Bitterli: Ja es ist wirklich schwierig, auch gesellschaftlich gesehen. Denn jeder, der irgendeine Art von Beruf hat, bekommt ein fixes Einkommen und Absicherung und das trifft hier nicht zu. Man könnte sagen, Künstler können machen was sie wollen, aber das stimmt ja gar nicht. Weil ja die Häuser kuratiert sind und man auch ganz viel im Auftrag macht.
Wie machst Du es jetzt?
Bitterli: Ich habe nebenher einen anderen Beruf gelernt. Ich bin jetzt Volksschullehrerin. Den Tanz, die Kunst, mach ich jetzt wirklich frei. Ich kann frei entscheiden, wann ich was mache. Auch wie viel. Jemand der wirklich von Subventionen abhängig ist und im Kulturbetrieb drin ist, der braucht ja pro Saison zumindest eine Premiere. Das ist ja ein unglaublicher Produktionsdruck. Und alleine davon auszugehen, dass ein Künstler immer gleich kreativ ist…sein Leben lang, das ist auch ein falscher Gedanke. Manchmal ist ein Jahr, wo man viele Ideen hat, da gibt es viele Premieren. Aber dann gibt es auch wieder Jahre wo man keine Ideen hat, aber man kann sich das gar nicht leisten, weil man produzieren muss. Da gibt es kein Absicherungsnetz, das einen da auffängt. Ich mache jetzt das, was ich gerne mache und vor allem, wann ich es machen möchte, Projekte die mir wirklich Spaß machen und ich bin finanziell nicht mehr von der Kunst abhängig.
Hast du das Gefühl, dass sich das verschlechtert hat?
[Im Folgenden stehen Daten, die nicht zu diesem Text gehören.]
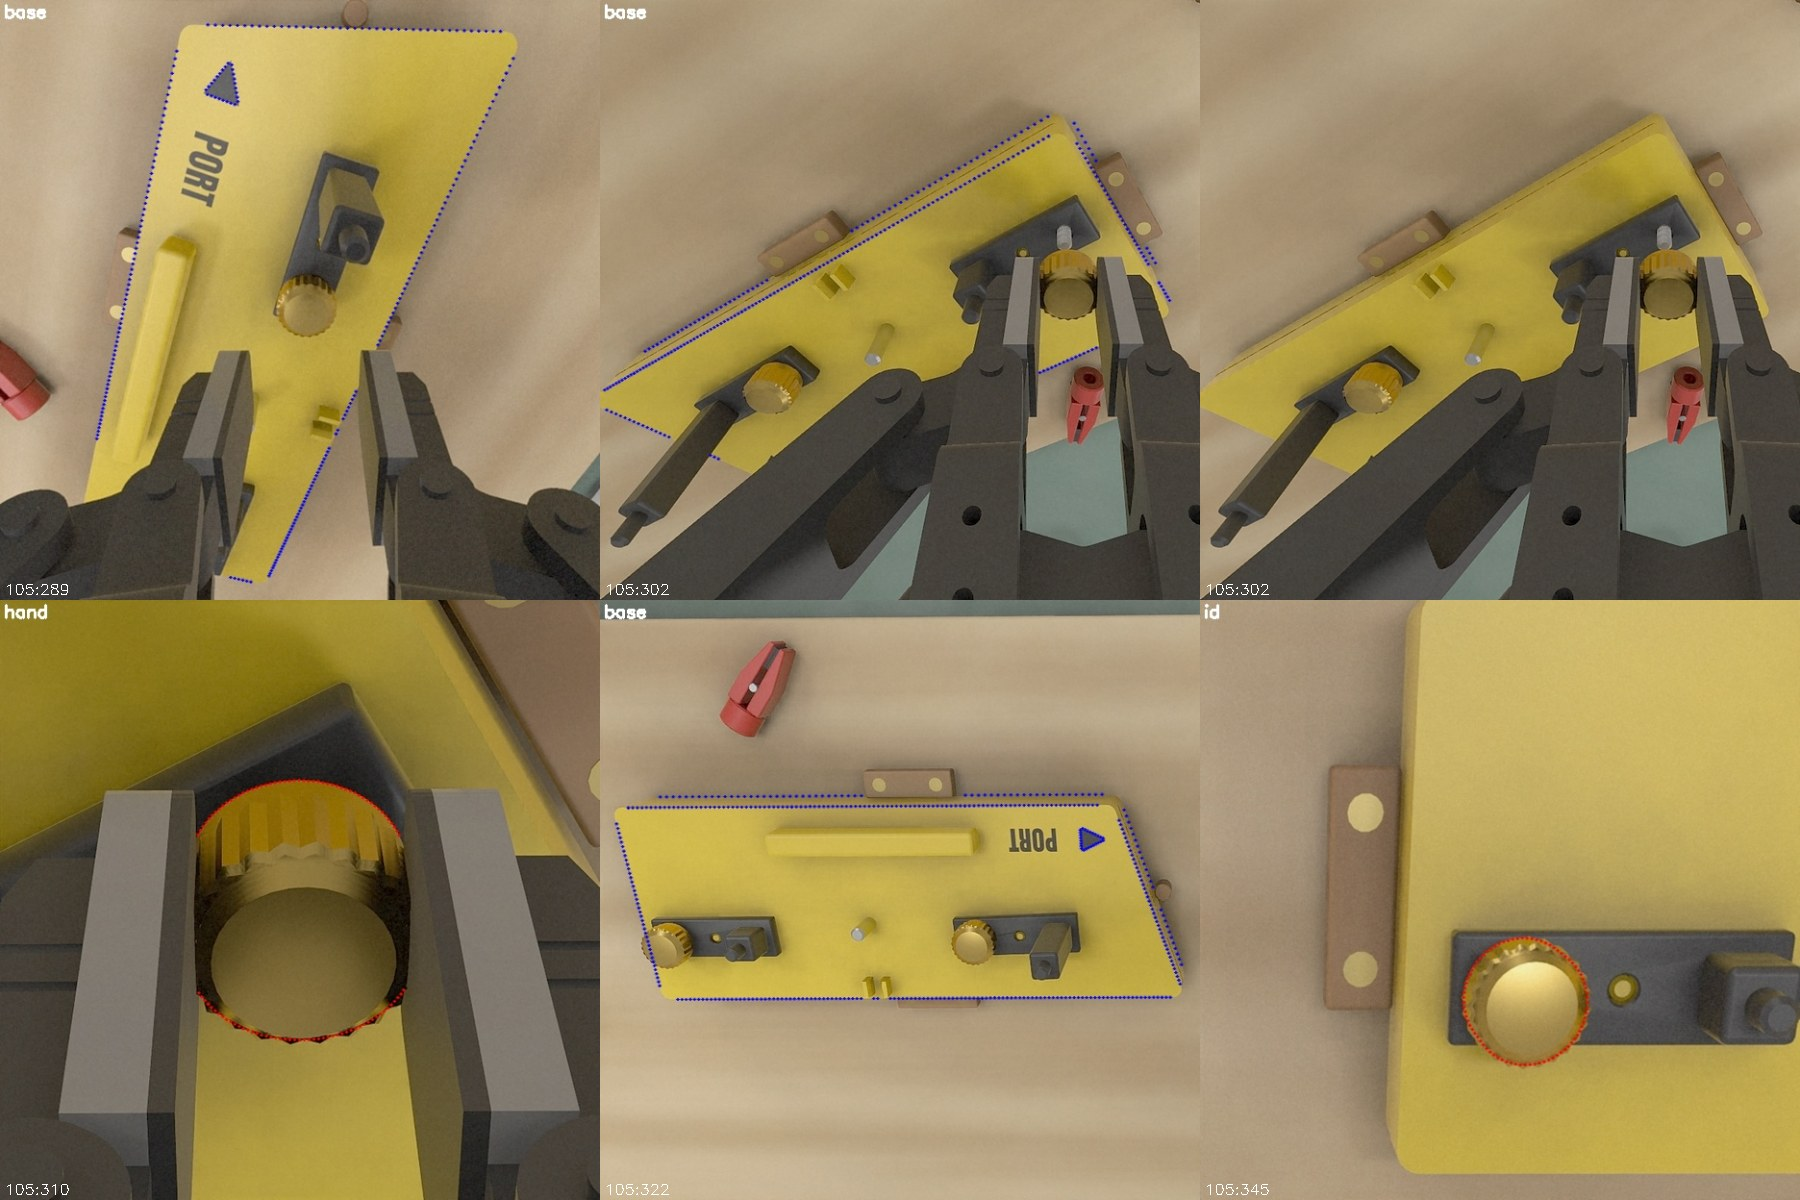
Wie lange ist es her, dass Du sozusagen „ausgestiegen“ bist?
Bitterli: Sechs Jahre. Nein es hat sich nicht verschlechtert. Aber ich bin älter geworden. Ich glaube dieses System passt gut für Junge. Und dann hab ich Kinder bekommen, ich war nicht mehr so flexibel… und ja, man denkt anders übers Leben nach. Und es hat dann eigentlich nicht mehr gepasst für mich. Irgendwann hat man das Gefühl, man möchte nicht mehr, dass ständig einer sagt, ob das jetzt gut oder schlecht war, ob das förderungswürdig oder nicht war. Oder ob es ins Konzept passt, wie auch immer das Kuratoren dann ausdrücken, ob etwas passt oder nicht. Das macht man vielleicht so 20 Jahre, dann ist man sozusagen erwachsen und dann will man das nicht mehr.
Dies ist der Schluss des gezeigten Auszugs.